Reuben stops, a hand on the door handle, his eyebrows raised. I nod. I want him with me.
It is quick and painful. I am suspended. I am not innocent until proven guilty. It is quite the opposite. Ed looks at me with what I first think is embarrassment but
later—in bed, at four P.M.—I realize was actually fear.
He is afraid of me. And of what I might do.
* * *
—
The next day, I report to the police station at noon. I have to go at noon every day.
It’s snowing again.
There is already somebody at the desk, wearing an ankle tag, and I sit down on a bank of gray chairs affixed to the wall. The tag is a wide, sturdy band, like a Fitbit. It has a gray face with an eye on it, like a webcam. The man’s skinny jeans ruck up around it.

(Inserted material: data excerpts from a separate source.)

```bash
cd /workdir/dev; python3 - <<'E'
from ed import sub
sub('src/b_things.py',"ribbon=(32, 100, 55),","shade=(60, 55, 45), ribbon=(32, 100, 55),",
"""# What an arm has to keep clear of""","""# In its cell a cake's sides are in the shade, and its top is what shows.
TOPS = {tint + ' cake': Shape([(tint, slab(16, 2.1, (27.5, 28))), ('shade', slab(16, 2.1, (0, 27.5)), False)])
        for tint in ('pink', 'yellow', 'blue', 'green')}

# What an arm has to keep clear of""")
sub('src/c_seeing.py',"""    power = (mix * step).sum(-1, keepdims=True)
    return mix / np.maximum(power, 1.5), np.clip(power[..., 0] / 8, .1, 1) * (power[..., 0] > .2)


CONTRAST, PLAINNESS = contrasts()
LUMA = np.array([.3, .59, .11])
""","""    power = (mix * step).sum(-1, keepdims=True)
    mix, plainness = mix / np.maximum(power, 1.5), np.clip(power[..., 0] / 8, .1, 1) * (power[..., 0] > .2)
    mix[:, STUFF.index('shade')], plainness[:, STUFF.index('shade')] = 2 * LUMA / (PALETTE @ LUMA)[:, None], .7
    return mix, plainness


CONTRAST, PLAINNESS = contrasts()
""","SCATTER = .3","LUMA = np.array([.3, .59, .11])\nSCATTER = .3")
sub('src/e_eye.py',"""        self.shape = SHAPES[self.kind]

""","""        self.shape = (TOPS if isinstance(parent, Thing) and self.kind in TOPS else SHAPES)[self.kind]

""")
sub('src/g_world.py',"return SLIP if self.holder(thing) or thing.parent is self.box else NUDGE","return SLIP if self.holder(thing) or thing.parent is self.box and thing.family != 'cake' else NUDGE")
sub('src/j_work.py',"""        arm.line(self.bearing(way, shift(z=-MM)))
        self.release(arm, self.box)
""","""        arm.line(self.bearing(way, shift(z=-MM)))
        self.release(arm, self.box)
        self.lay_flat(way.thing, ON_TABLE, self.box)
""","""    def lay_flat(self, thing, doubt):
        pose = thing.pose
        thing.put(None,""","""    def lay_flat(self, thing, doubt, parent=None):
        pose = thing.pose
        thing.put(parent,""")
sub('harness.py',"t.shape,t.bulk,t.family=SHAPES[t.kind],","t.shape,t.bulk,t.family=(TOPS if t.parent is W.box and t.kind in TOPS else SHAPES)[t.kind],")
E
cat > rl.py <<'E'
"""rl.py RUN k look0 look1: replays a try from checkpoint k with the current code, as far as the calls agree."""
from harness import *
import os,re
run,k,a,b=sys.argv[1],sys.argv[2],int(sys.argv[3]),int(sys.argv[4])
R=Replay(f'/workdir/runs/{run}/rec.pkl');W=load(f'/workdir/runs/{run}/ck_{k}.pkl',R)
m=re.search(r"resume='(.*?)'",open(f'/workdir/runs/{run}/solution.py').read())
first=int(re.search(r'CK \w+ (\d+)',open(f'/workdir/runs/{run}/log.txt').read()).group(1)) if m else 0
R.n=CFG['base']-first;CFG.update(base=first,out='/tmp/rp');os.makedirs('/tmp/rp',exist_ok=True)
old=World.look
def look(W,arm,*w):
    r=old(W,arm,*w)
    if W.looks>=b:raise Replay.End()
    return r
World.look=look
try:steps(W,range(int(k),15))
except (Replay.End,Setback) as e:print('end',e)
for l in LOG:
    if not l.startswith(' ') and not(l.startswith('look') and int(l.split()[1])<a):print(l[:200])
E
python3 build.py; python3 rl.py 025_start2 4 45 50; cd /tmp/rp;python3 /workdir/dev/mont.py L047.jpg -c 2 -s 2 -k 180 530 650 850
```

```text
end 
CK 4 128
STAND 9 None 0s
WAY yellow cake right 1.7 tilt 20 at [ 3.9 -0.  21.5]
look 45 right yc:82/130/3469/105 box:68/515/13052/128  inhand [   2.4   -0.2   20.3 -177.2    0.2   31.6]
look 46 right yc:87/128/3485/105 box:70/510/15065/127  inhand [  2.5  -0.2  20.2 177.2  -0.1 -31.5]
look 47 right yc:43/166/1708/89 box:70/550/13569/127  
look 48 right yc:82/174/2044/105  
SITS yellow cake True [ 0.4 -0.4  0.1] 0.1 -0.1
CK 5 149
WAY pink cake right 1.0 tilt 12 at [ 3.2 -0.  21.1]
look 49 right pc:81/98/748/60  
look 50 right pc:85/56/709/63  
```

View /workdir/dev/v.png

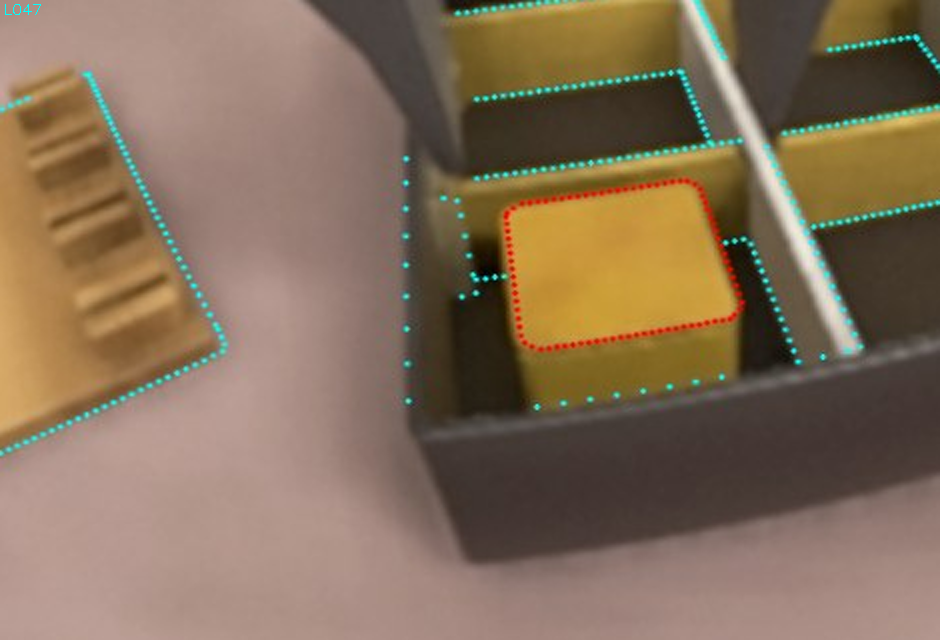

Evidently it is new to him, because he asks how he’ll shower, gesturing down with his right hand, cocking his leg like a dancer. The woman at the desk tells him in a bored tone that it’s waterproof. He swears at her, and she threatens to report him.
He makes a loud phone call on the way out. “Finally done. Some bitch all up in me,” he says.
I blink, trying to ignore him. I wonder if they prefer me, here, at the reception desk, sitting primly with my handbag.
I have no tag. No conditions except this reporting. This endless reporting. Every day. Even weekends. Just to prove that I am . . . here. It is tautological. Pointless.
Two women come in as I’m at the desk. They’re both skinny, ill-looking.
“This, then methadone, then to the shops,” one says to the other.
I start, my body jolting, then stare at them. And then I feel the strangest dart of emotion: envy. I am envious. That this is not shocking to them. That they don’t think their lives are ruined. That maybe court appearances and bail conditions are routine—a nuisance, an annoyance, like flies in the summer heat.
“I heard about you,” the woman behind the desk says to me. “For what it’s worth, I’m on your side. He deserved a lamping.”
I don’t correct her. I don’t remind her of my mistake. I simply nod and say thank you.